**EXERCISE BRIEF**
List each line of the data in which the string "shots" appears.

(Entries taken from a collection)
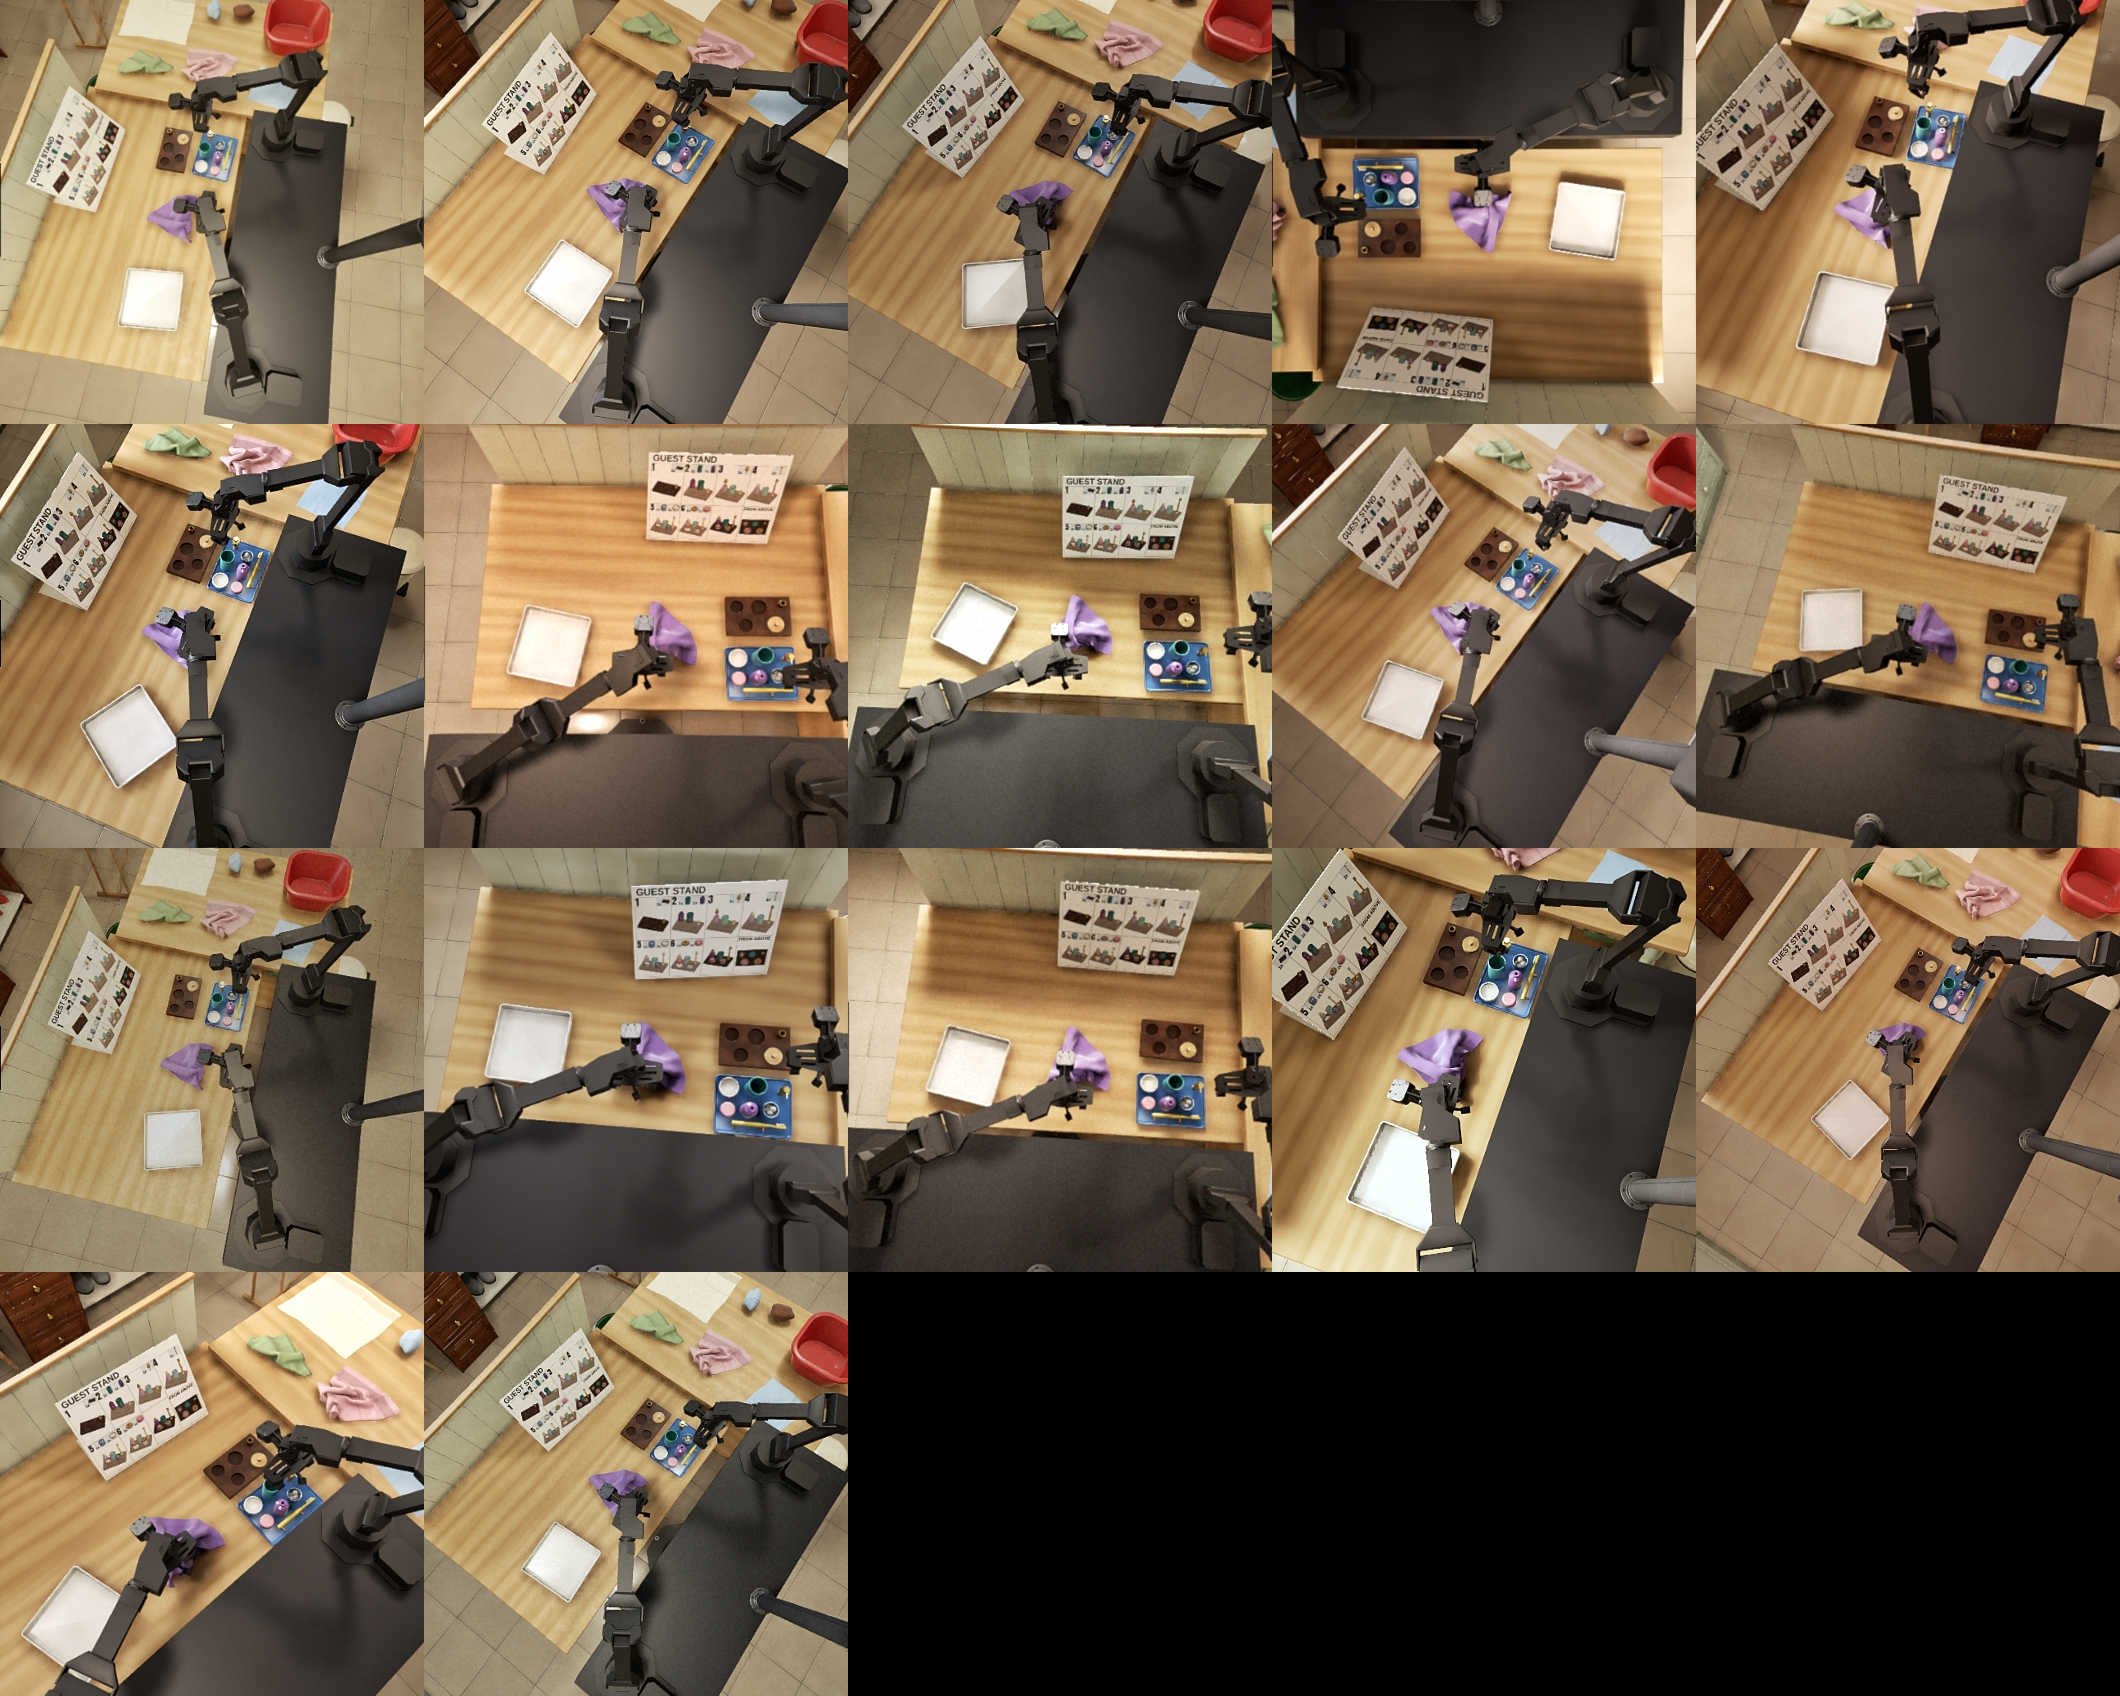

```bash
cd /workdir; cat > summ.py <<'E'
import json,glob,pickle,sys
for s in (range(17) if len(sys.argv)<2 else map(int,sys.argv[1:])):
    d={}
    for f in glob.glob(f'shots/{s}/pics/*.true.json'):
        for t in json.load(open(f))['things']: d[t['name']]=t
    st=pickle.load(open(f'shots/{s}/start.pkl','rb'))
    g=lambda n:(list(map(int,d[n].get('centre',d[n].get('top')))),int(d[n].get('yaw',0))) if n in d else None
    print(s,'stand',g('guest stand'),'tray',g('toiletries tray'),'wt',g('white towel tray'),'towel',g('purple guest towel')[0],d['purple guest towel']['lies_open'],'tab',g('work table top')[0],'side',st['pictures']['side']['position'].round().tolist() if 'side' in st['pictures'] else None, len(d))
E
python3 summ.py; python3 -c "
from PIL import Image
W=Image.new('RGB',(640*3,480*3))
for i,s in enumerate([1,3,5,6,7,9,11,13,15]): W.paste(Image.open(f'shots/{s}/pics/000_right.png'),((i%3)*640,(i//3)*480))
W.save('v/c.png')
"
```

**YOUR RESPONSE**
    for f in glob.glob(f'shots/{s}/pics/*.true.json'):
    st=pickle.load(open(f'shots/{s}/start.pkl','rb'))
for i,s in enumerate([1,3,5,6,7,9,11,13,15]): W.paste(Image.open(f'shots/{s}/pics/000_right.png'),((i%3)*640,(i//3)*480))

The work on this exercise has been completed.